The trick is to look for common elements that can be factored out and then playing around until you find the solution.
Looking at the question you will observe that #x^2(4x-12)# is a common factor. So let us 'play' with that and see what we get.
I am taking it one step at a time so that you can see the process and develop your own faster approaches.

Consider #3x^2(4x-12)^2#
this can be factored so that you have:

#x^2(4x-12) times 3(4x-12)# ..............................( 1 )

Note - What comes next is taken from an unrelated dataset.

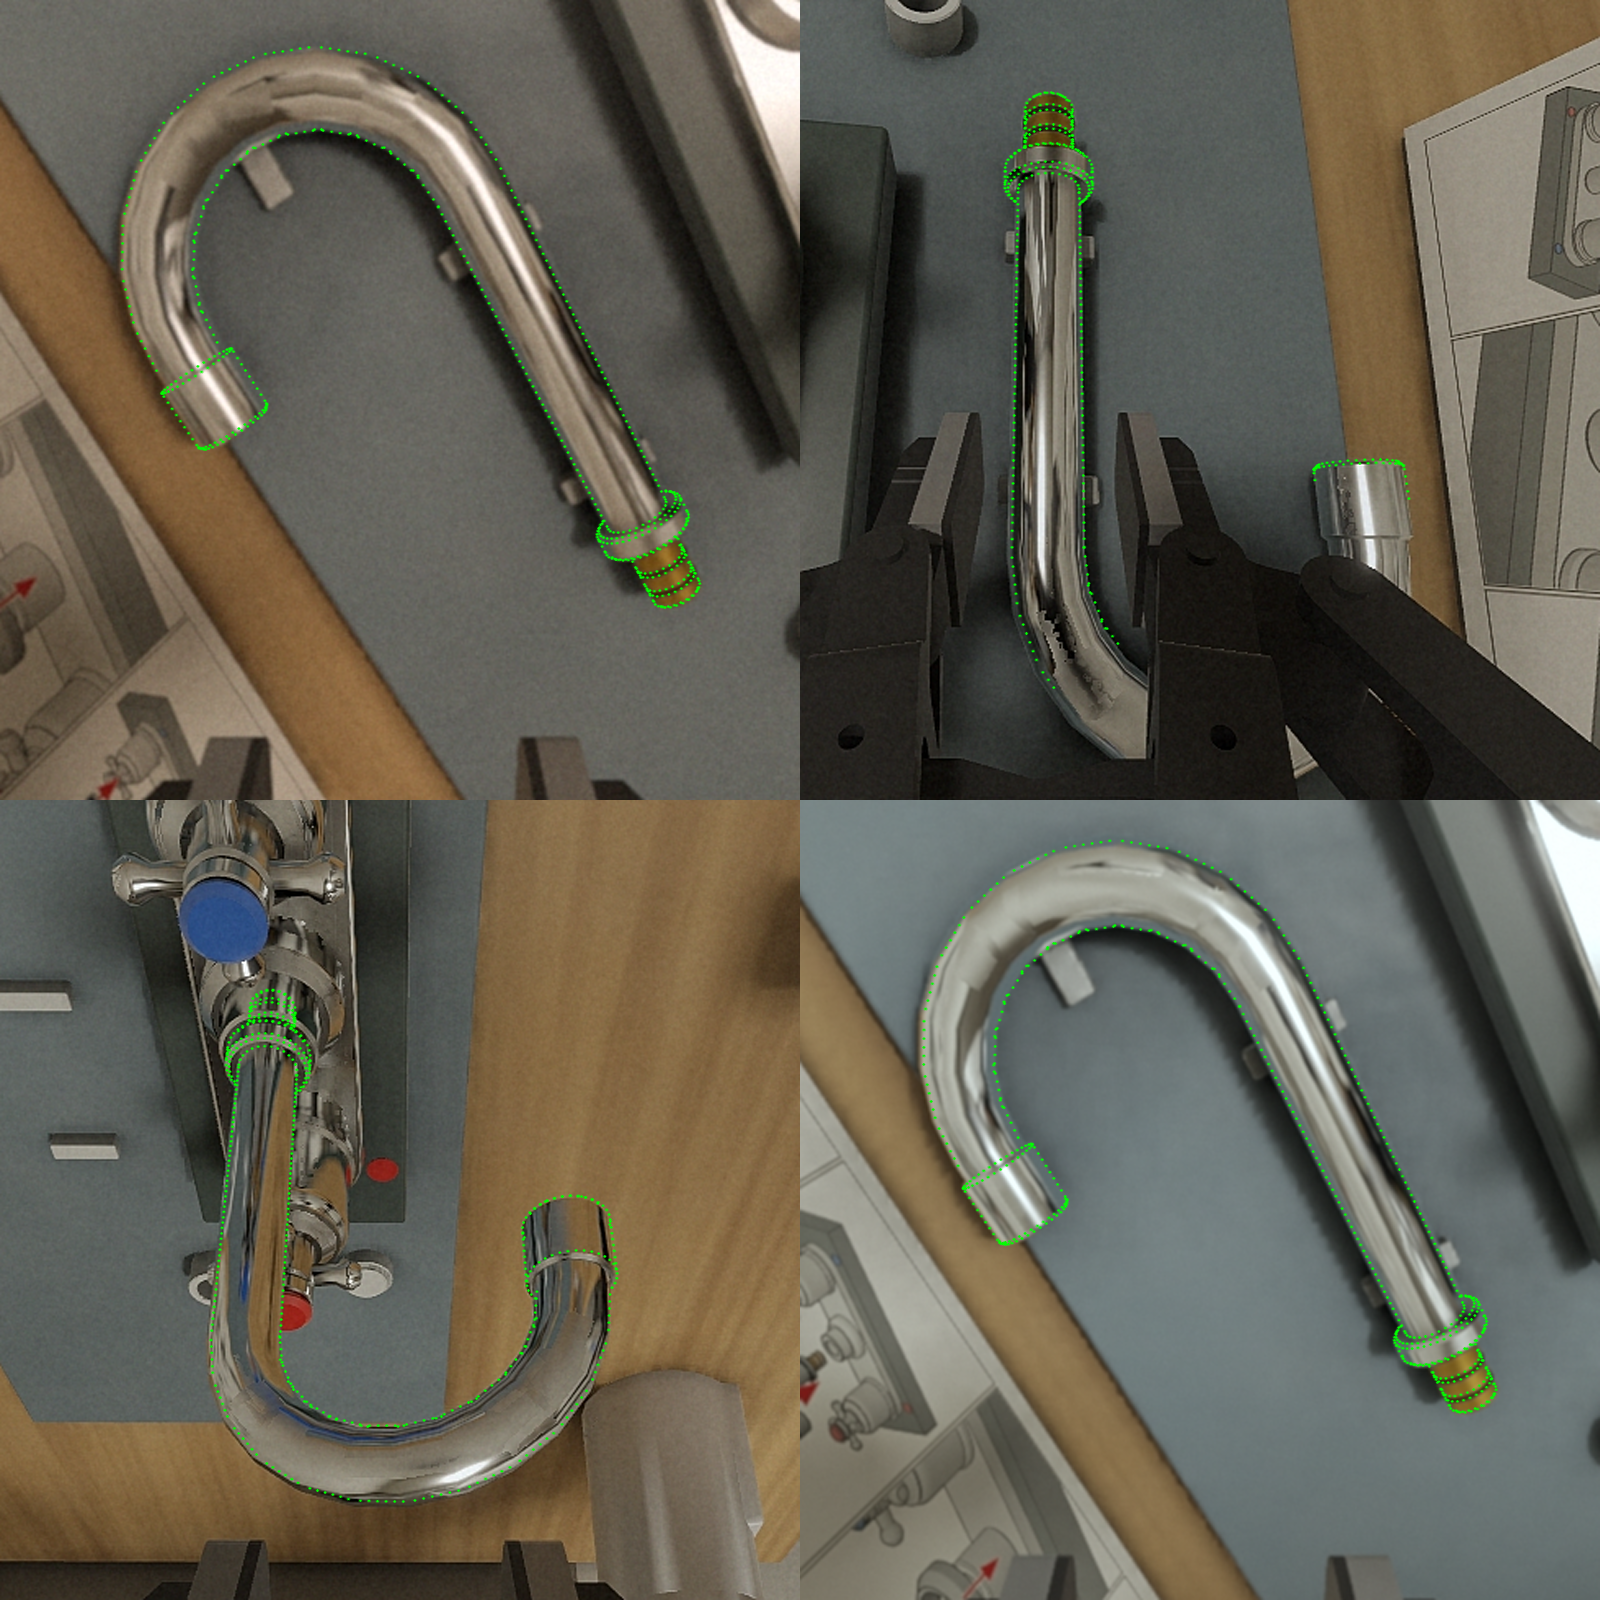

Consider #x^3(2)(4x-12)(4)#
This can be factored so that you have:

#x^2(4x-12) times 8x#.............................................( 2 )

Putting ( 1 ) and ( 2 ) together gives:

#x^2(4x-12) times 3(4x-12) + x^2(4x-12) times 8x#

Factoring again

#x^2(4x-12)(3[4x-12] + 8x)#

#x^2(4x-12)(12x-36+8x)#

#x^2(4x-12)(20x-36)#

Notice that all the numbers in the bracket are even. This means that we can take it 'down' again by factor of 2

#2x^2(2x-6) times 2(10x - 18)#

Again they are all even within the brackets so let us repeat the process:

#4x^2(x-3) times 4(5x - 9)#

But #4x^2# from #4x^2(x-3)# multiplied by 4 from #4(5x-9) # = #8x^2#

Substituting this in gives:

#8x^2(x-3)(5x-9)#

I have not checked that the final answer is correct. I will leave that to you to do!!! However you can see the process types available to you!!!